Republicans Overseas did not record.
https://www.eventbrite.hk/e/republicans-overseas-global-teleconference-with-grover-norquist-tickets-38263267463?utm_source=eb_email&utm_medium=email&utm_campaign=order_confirmation_email&utm_term=eventname&ref=eemailordconf
Back in 2015, the Taxpayer Advocate said:
https://taxpayeradvocate.irs.gov/reports/2015-annual-report-to-congress/most-serious-problems
Not really relevant for US citizens living outside the US and receiving no US income, but perhaps, as Ms LaTorre Jeker suggests, evidence of information overload and stretched resources at the famously vindictive agency. (https://www.angloinfo.com/blogs/global/us-tax/shocking-news-irs-just-suspended-its-automated-substitute-for-return-asfr-program/)
Nothing’s been scored. So far, this tax plan is just a list of bullet points.
More likely, the idea of taxing inward investment did not appeal.
Plaxy,
I think Norquist was referring to the RO TTFI proposal rather than the recent outline of a tax plan. I’m not sure there’s enough detail in the TTFI proposal to score it – there’s certainly not enough detail in the tax plan.
As for the taxation of inward investment – none of RO’s proposal is listed, but that’s not surprising as it is billed as a fix for expats, and therefore probably seen as insignificant. It’s still possible that the whole proposal (or parts of it) will be added when the actual legislation is drafted, or in committee. I think it’s way too early to tell whether or not it will be included – and it’s still not at all certain that any tax proposal will pass through Congress (their track record this year is anything but stellar).
Karen – yes I agree Norquist was referring to the RO TTFI proposal, but the reason he gives for that proposal not being mentioned in the tax plan is “it hasn’t been fully scored.” That can’t be the reason, because so far nothing has been “fully scored”. There’s nothing, as yet, to score, because the taxwriting hasn’t even started.
I agree the “fix for expats” aspect of the RO proposal would be seen as insignificant, but the idea of taxing inward investment would not.

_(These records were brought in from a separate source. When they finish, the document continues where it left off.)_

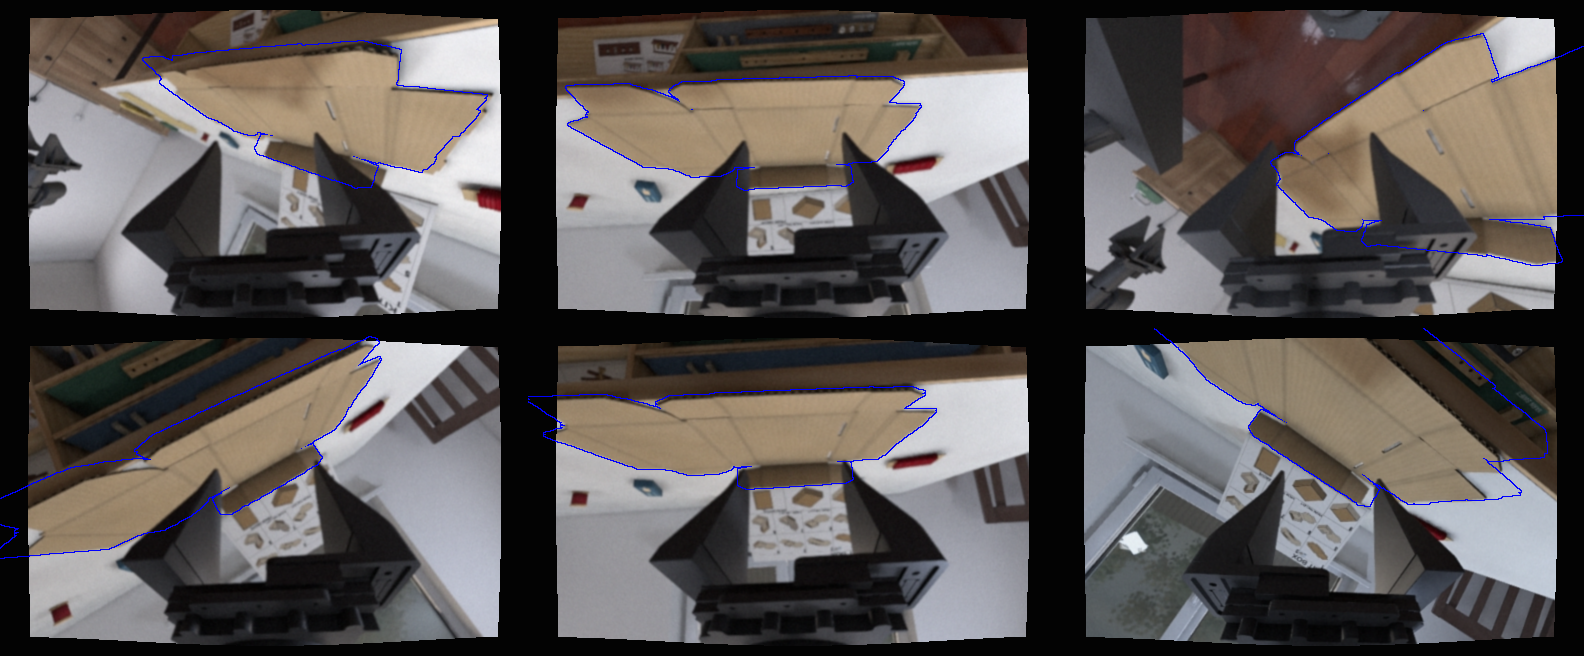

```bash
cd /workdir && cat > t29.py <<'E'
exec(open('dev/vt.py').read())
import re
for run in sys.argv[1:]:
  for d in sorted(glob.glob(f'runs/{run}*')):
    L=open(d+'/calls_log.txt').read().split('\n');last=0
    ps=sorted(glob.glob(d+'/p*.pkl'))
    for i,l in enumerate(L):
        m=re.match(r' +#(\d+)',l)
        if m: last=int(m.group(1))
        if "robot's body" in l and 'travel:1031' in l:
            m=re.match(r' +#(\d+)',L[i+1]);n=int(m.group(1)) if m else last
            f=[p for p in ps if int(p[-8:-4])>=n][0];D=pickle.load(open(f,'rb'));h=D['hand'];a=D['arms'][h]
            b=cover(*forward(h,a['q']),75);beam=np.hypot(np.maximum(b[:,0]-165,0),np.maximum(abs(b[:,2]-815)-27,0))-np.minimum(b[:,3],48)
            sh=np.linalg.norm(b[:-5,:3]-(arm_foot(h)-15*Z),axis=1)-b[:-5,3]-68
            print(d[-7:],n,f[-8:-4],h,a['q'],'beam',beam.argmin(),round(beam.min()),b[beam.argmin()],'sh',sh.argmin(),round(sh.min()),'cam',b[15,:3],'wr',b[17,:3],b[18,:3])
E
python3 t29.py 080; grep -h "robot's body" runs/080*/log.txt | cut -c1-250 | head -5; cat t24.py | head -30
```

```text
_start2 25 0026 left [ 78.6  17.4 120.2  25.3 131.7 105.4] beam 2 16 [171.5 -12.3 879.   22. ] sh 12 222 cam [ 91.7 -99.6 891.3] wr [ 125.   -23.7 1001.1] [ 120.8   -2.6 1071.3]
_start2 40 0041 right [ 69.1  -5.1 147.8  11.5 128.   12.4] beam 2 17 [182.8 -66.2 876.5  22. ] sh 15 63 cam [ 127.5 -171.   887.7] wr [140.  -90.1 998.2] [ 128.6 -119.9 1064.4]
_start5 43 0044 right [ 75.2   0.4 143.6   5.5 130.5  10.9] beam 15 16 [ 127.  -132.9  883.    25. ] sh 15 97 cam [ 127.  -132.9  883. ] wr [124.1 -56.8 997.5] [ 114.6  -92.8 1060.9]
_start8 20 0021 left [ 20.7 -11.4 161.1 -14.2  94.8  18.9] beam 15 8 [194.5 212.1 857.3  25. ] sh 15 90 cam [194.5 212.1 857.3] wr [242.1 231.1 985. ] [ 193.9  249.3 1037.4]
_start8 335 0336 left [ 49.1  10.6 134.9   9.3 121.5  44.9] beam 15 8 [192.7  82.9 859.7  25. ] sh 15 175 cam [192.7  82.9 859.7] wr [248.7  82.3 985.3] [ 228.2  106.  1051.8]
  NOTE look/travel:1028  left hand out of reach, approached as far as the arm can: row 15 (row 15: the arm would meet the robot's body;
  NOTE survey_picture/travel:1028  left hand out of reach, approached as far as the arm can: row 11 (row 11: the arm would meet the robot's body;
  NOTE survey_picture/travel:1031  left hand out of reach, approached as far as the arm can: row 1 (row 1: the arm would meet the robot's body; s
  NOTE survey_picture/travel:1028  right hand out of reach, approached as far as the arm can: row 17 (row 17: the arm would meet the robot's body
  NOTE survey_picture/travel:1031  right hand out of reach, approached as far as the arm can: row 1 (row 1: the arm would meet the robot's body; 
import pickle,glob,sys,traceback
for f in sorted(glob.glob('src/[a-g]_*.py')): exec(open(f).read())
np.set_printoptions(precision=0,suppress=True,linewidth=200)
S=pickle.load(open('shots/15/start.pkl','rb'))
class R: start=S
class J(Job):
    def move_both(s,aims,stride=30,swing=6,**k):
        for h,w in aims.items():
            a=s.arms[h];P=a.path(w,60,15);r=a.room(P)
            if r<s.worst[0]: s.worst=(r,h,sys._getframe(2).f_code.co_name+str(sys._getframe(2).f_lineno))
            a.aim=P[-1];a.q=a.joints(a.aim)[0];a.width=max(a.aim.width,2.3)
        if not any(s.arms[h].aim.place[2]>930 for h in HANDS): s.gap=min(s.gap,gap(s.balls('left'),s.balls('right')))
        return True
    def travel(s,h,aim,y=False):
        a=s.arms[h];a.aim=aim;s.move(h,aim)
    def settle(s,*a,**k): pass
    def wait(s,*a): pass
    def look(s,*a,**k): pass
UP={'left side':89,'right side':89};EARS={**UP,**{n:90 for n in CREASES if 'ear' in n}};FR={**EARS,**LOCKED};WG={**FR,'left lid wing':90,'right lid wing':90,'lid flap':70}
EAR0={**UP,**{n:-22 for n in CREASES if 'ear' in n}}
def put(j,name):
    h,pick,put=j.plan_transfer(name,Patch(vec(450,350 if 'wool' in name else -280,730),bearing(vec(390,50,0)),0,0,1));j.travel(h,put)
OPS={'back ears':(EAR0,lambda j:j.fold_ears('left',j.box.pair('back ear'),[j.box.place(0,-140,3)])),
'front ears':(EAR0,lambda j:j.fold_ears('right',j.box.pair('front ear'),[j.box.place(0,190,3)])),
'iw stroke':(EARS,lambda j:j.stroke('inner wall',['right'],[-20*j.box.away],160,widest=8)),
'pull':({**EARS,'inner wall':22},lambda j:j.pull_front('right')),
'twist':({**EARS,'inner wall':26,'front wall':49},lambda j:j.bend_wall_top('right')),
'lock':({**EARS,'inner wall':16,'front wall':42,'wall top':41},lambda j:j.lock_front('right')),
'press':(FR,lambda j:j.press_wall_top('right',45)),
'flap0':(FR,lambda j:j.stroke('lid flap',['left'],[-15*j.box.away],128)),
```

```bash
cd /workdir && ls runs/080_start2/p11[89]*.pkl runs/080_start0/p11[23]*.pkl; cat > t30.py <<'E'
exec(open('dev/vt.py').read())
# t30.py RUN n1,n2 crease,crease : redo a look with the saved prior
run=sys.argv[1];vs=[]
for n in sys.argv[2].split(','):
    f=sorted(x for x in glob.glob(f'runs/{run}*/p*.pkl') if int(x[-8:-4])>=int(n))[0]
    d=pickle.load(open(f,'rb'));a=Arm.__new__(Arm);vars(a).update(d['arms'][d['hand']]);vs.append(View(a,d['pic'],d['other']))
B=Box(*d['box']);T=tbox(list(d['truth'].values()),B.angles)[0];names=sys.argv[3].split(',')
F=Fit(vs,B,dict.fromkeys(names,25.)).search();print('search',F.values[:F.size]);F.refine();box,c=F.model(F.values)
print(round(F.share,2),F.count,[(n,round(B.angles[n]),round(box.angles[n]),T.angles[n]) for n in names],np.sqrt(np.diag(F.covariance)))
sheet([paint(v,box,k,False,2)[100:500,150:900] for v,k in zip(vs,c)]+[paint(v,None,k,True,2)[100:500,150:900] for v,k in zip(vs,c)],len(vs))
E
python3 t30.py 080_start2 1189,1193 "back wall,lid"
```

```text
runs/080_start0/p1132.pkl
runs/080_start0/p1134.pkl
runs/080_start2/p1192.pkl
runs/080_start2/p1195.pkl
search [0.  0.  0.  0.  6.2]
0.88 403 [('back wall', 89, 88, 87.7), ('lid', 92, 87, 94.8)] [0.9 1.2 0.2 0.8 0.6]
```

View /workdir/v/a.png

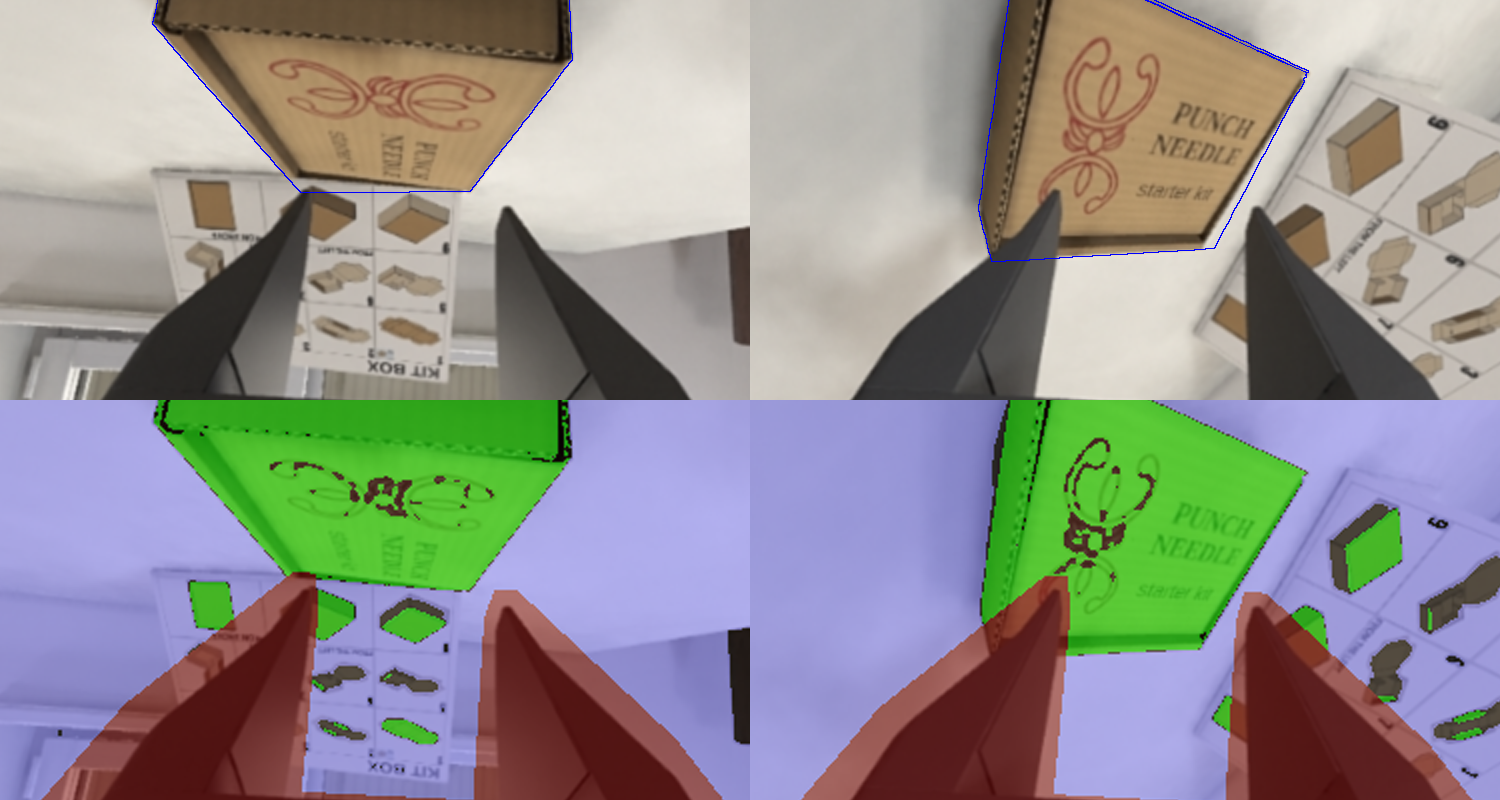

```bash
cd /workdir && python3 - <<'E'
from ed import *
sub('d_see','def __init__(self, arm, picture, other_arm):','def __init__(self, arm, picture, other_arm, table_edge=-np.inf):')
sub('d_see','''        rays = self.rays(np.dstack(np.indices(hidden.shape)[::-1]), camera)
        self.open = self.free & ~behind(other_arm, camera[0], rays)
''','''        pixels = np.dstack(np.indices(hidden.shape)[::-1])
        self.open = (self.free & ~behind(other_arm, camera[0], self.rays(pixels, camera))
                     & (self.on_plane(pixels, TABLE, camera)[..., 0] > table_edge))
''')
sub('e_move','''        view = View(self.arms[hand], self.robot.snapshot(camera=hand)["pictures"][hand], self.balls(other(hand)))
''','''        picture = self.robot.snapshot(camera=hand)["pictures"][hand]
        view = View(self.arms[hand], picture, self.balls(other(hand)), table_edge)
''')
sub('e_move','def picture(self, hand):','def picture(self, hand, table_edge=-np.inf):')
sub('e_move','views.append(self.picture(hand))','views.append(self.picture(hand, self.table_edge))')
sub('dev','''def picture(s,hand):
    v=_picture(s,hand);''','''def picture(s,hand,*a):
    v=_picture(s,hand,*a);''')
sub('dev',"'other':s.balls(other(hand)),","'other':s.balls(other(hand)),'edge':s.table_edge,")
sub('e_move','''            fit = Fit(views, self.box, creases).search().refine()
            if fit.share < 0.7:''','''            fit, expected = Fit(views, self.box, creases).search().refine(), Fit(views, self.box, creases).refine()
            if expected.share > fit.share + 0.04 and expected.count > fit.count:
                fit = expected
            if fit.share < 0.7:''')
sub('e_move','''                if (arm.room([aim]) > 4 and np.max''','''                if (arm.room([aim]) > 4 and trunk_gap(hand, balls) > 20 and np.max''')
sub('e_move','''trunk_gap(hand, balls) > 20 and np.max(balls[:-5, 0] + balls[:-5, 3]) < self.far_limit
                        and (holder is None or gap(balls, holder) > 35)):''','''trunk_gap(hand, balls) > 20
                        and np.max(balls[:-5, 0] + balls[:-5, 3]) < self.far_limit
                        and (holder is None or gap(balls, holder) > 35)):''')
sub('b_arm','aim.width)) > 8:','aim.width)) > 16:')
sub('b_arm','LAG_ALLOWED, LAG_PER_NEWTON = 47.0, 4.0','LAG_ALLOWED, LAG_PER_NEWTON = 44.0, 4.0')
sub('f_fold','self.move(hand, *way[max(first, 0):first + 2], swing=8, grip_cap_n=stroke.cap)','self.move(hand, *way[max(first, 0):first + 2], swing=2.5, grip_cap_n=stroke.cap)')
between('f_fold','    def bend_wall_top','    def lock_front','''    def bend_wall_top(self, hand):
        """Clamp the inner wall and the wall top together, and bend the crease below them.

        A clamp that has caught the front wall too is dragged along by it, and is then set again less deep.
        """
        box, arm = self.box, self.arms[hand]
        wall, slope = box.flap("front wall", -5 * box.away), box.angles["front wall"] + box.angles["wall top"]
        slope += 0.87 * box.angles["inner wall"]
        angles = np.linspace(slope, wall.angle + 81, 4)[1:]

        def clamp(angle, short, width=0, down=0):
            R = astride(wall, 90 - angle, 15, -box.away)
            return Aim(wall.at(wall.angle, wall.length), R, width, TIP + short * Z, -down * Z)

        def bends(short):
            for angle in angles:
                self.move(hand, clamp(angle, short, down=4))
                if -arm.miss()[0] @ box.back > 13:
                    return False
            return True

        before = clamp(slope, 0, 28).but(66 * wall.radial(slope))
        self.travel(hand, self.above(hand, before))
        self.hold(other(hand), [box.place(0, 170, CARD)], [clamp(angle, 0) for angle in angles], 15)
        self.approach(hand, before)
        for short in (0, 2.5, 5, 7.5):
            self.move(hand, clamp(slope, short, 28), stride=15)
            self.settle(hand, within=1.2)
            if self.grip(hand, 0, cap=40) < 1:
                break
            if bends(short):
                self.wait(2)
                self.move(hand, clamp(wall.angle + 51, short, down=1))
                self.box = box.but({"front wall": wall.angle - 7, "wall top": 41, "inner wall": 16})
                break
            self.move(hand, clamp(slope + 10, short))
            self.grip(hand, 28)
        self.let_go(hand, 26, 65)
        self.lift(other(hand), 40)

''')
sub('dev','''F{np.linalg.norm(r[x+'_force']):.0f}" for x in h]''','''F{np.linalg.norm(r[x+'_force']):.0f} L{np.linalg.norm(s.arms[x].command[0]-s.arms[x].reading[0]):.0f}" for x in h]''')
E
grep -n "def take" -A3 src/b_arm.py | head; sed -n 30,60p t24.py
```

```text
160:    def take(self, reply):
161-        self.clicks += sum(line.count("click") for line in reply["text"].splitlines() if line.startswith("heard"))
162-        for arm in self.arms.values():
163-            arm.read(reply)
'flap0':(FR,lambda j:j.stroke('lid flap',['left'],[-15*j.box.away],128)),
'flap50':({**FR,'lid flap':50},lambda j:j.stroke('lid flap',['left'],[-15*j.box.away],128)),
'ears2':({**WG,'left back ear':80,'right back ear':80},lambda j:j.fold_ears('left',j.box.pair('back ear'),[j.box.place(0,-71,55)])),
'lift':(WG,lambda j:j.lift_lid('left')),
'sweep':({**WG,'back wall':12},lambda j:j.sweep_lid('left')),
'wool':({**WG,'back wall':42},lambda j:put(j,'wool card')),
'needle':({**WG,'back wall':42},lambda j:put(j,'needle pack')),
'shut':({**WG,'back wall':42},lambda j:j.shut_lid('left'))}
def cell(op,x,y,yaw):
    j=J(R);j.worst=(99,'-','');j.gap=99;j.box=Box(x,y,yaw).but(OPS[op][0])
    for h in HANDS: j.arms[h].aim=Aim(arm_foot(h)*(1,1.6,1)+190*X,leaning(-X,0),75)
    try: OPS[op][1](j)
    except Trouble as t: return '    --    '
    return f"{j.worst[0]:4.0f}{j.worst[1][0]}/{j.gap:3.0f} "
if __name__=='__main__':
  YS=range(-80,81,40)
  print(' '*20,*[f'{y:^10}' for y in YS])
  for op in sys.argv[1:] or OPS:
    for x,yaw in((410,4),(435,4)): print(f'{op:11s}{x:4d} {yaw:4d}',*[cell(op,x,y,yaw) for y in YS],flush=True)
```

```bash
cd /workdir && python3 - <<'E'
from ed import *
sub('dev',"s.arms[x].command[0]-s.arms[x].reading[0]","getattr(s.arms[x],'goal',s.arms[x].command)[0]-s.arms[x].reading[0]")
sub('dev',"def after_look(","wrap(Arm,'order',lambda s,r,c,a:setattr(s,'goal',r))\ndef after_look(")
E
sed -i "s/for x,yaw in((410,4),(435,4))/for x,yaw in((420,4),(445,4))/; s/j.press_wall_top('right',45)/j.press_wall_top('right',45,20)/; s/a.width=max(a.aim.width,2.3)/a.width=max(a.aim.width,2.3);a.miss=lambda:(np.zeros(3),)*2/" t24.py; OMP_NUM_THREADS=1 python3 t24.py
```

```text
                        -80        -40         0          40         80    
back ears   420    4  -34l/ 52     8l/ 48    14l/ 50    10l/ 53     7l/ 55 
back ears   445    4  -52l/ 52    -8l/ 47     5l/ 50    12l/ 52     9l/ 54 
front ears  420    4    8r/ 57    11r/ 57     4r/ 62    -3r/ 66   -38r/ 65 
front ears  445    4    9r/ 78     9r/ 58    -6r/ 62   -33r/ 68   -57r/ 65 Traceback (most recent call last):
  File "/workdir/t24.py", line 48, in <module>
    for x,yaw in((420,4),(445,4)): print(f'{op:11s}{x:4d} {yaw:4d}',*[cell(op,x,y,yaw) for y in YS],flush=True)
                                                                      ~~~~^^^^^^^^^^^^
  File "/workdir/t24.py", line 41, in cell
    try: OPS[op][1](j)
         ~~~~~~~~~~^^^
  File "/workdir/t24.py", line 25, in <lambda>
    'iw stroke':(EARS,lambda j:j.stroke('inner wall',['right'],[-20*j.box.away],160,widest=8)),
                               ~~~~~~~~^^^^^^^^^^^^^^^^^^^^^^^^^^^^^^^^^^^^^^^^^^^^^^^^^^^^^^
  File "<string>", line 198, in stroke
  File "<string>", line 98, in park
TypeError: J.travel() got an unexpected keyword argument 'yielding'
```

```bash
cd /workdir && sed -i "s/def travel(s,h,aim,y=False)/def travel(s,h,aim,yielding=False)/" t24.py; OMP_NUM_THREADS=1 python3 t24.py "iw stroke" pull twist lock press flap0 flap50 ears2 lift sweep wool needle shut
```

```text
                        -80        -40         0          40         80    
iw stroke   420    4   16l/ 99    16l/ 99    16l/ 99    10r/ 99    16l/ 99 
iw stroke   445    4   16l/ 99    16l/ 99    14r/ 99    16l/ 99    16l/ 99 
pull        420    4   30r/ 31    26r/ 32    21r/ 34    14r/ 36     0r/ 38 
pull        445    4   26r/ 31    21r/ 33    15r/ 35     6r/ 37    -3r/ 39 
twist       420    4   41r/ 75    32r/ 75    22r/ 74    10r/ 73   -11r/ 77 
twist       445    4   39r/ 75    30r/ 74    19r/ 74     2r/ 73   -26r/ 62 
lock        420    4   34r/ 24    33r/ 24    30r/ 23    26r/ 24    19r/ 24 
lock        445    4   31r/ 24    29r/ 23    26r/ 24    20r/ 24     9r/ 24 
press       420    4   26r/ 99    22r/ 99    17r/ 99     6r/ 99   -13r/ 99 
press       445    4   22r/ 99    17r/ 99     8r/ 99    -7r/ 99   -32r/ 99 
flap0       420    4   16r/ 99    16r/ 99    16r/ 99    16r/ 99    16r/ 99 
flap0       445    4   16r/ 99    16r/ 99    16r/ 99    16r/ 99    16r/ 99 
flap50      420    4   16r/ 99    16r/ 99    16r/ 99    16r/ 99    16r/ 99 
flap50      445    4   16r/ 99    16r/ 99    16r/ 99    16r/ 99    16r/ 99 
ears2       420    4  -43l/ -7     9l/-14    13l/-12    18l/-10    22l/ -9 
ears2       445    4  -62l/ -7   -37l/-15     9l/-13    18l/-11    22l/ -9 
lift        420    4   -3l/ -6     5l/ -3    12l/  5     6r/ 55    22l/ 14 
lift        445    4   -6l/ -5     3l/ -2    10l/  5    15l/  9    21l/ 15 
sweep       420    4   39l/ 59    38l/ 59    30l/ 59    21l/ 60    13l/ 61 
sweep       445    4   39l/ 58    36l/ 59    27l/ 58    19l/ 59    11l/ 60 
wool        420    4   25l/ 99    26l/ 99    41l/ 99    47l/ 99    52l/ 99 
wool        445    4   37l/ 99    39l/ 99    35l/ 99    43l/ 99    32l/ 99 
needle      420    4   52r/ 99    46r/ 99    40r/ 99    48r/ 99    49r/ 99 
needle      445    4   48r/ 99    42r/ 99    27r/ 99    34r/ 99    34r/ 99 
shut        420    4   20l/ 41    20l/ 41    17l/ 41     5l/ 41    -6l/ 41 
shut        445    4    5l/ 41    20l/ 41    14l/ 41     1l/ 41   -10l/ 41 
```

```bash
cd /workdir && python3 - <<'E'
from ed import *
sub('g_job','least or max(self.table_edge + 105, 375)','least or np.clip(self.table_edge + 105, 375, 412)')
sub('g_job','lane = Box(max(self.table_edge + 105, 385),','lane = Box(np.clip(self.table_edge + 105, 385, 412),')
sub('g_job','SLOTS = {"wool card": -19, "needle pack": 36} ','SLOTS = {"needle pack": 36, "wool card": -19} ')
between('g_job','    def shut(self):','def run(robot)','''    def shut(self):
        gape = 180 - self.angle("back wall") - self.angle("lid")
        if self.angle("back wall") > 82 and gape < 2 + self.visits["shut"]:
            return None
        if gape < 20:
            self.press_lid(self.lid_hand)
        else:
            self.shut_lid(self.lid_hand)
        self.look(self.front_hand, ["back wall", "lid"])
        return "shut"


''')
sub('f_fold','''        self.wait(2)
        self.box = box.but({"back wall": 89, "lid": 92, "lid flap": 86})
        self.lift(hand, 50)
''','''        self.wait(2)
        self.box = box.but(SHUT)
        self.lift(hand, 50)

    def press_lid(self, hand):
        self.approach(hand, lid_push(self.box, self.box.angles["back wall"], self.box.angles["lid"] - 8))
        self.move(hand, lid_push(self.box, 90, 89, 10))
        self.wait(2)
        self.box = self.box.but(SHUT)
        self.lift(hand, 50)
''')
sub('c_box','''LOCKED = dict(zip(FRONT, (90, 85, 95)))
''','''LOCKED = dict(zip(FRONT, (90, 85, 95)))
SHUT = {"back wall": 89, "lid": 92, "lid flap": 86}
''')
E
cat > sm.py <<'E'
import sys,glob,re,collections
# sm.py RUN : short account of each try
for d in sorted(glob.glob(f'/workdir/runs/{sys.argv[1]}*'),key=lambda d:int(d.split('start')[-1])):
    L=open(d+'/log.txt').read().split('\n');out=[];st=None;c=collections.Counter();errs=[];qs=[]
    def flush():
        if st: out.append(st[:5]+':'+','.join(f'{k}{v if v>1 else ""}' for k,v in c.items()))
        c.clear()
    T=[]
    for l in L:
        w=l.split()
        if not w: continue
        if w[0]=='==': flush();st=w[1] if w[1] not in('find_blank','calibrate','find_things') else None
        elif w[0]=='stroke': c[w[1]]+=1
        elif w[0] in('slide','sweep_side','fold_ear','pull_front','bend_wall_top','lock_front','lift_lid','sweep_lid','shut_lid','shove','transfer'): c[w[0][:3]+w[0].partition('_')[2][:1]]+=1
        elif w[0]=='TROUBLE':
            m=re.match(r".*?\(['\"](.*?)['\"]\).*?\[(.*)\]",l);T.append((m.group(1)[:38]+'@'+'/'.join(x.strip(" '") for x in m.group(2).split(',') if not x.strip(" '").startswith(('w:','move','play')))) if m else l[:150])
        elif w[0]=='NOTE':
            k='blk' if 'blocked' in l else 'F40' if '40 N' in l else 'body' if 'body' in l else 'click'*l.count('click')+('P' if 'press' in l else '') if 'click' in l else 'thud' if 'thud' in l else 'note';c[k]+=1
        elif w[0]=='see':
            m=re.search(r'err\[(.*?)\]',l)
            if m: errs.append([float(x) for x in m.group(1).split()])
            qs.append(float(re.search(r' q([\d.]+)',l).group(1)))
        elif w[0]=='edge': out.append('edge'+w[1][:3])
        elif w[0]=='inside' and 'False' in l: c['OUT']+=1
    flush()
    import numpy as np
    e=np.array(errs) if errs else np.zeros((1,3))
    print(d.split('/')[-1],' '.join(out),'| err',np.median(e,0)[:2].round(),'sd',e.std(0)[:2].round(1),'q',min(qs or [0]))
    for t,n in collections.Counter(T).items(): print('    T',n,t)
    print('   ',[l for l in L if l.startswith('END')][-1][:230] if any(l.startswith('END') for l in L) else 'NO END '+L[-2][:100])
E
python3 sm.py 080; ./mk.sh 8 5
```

There’s apparently a tussle now going on because Trump’s plan would cost I forget how many trillions, and an essential Rep. Senator is digging in his heels. (https://www.bloomberg.com/news/articles/2017-09-27/corker-s-focus-on-deficit-may-force-gop-to-scale-back-tax-cuts). Taxation of inward investment, even under dynamic scoring, would exacerbate the difficulty, because it would be likely to deter investment.
I agree that the TTFI proposal, or parts of it, may eventually get included in the final legislation – if they can come up with a workable way to fund it.
I also agree that…
“…it’s still not at all certain that any tax proposal will pass through Congress (their track record this year is anything but stellar).”